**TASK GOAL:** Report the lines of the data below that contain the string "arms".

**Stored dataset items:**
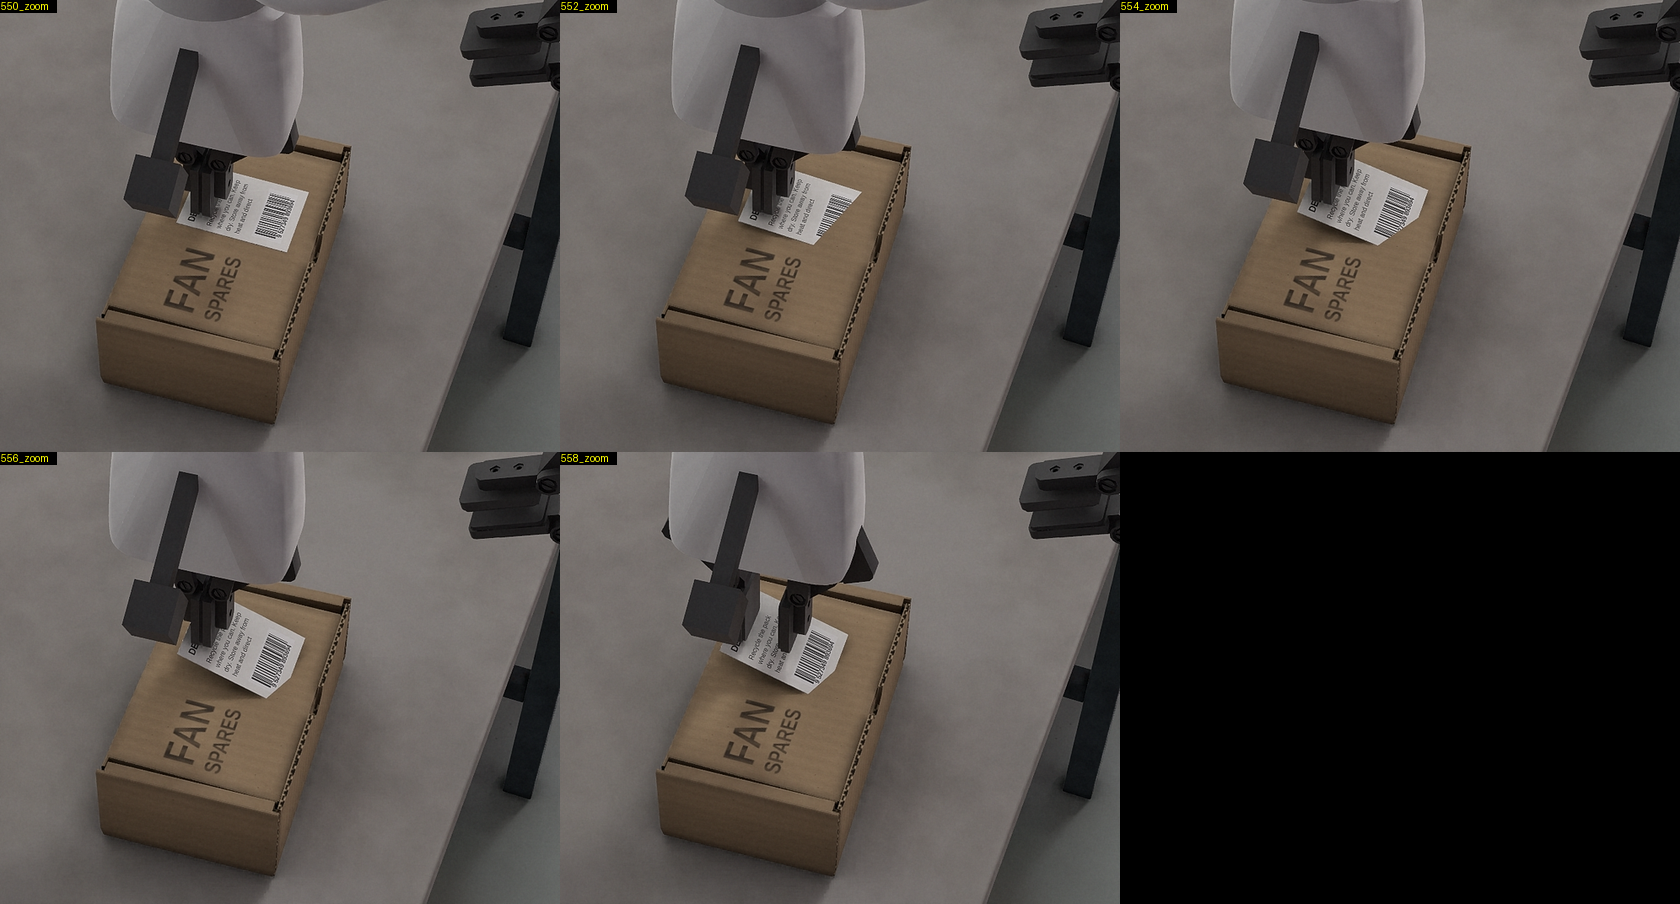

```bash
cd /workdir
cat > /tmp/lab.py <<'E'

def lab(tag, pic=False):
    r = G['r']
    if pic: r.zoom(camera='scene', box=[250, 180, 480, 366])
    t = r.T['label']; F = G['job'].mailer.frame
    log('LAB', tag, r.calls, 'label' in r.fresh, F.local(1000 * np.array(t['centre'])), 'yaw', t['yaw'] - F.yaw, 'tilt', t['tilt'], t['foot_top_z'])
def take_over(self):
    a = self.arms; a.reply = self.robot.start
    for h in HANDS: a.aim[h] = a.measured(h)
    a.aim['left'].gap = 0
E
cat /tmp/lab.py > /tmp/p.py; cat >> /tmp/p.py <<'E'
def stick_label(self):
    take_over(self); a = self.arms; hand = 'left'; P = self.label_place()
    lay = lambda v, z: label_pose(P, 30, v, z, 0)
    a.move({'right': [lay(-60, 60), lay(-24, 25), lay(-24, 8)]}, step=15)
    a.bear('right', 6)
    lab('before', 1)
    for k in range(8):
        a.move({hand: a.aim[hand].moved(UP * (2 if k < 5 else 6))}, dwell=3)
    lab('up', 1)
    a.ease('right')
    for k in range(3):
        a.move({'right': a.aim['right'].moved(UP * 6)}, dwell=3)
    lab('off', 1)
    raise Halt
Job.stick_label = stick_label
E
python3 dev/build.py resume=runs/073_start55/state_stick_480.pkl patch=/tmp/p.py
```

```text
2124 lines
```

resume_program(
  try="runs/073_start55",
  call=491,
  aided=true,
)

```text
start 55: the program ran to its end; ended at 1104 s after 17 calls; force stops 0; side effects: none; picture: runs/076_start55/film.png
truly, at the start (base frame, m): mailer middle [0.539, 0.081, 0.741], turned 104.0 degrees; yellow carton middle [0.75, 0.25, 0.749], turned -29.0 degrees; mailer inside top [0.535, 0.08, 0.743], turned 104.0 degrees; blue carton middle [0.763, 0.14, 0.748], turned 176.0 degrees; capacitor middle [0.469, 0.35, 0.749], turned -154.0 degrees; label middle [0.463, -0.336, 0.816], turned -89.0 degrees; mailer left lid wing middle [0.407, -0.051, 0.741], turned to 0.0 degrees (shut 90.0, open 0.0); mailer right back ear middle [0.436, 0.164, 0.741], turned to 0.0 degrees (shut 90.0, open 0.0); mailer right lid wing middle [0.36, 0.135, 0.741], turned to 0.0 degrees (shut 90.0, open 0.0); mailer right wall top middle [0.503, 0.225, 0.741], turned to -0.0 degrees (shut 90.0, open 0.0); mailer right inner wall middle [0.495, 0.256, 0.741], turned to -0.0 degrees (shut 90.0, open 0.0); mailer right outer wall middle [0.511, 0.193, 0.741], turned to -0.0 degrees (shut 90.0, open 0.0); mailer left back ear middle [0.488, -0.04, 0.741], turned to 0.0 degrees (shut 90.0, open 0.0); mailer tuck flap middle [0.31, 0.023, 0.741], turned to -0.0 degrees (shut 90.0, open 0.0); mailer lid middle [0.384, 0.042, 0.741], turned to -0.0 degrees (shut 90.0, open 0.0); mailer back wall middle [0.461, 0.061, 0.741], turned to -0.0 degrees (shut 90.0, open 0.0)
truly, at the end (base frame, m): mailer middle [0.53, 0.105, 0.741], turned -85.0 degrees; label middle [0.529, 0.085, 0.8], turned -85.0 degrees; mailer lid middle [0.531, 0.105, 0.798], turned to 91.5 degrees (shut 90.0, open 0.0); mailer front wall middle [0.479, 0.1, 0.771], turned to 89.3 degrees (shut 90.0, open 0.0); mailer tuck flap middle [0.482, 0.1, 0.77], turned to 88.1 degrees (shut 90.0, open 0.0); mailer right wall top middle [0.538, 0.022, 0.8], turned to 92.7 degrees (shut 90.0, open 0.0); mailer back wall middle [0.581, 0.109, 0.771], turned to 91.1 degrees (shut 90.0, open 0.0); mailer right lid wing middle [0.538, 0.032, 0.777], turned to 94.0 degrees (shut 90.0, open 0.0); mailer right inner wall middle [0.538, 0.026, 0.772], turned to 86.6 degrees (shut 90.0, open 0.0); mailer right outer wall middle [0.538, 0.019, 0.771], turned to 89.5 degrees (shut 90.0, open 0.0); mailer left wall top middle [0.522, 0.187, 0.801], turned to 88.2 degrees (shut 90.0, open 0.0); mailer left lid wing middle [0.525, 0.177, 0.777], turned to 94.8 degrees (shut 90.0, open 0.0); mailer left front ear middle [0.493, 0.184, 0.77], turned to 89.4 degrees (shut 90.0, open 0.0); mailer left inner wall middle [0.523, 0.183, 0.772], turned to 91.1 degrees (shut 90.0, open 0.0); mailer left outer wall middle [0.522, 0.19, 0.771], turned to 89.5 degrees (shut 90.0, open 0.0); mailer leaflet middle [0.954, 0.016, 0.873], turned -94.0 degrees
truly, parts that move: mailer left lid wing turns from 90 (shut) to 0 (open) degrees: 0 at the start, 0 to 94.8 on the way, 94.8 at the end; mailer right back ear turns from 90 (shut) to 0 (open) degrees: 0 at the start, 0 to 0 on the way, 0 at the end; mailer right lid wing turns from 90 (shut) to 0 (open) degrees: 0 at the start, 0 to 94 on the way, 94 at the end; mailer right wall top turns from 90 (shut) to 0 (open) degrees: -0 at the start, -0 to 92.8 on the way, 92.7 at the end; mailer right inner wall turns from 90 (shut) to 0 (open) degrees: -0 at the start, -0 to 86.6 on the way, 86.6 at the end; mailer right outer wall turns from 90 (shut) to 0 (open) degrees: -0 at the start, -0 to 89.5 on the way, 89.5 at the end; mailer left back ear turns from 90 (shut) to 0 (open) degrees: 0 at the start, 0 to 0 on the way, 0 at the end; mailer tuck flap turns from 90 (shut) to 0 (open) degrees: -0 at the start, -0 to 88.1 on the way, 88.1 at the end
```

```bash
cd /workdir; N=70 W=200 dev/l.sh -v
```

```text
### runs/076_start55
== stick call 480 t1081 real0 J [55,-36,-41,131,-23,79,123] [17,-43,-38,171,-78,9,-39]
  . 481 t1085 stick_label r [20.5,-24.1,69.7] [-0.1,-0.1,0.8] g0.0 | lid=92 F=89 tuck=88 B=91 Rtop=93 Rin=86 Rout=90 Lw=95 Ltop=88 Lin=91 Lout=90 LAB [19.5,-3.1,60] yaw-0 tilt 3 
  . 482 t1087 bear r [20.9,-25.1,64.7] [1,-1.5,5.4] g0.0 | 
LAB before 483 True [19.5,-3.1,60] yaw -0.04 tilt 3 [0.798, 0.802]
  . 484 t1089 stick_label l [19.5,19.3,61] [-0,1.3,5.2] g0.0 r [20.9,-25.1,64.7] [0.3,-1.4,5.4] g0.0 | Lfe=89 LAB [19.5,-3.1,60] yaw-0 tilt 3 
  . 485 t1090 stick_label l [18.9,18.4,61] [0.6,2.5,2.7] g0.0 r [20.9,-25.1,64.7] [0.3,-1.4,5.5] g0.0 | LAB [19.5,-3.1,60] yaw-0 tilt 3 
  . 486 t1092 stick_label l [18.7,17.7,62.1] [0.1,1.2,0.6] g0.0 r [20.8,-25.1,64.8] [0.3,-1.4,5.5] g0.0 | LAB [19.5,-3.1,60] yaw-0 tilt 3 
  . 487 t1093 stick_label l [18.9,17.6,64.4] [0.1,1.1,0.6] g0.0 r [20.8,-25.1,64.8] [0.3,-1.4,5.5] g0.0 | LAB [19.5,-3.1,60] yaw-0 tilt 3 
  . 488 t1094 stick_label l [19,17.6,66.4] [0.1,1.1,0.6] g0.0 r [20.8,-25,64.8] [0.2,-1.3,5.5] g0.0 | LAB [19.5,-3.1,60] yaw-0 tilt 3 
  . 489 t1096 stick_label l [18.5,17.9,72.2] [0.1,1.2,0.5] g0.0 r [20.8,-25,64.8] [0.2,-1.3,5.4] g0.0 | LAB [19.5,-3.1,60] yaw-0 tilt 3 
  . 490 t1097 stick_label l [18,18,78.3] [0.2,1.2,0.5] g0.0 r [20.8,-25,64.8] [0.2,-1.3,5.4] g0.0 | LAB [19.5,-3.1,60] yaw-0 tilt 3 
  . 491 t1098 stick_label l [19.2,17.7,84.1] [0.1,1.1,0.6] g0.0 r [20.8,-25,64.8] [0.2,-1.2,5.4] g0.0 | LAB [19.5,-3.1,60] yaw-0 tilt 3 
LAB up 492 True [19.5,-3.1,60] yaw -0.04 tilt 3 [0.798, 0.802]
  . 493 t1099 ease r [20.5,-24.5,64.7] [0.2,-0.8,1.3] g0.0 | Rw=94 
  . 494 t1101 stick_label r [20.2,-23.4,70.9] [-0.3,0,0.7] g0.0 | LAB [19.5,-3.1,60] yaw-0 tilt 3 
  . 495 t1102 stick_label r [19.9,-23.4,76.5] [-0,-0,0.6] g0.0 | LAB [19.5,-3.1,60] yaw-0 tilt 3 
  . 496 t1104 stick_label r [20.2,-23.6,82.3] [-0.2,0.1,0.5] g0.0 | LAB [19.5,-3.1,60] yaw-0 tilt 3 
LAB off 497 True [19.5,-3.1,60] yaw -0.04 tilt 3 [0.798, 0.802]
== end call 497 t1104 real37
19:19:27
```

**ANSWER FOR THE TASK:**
    a = self.arms; a.reply = self.robot.start
    take_over(self); a = self.arms; hand = 'left'; P = self.label_place()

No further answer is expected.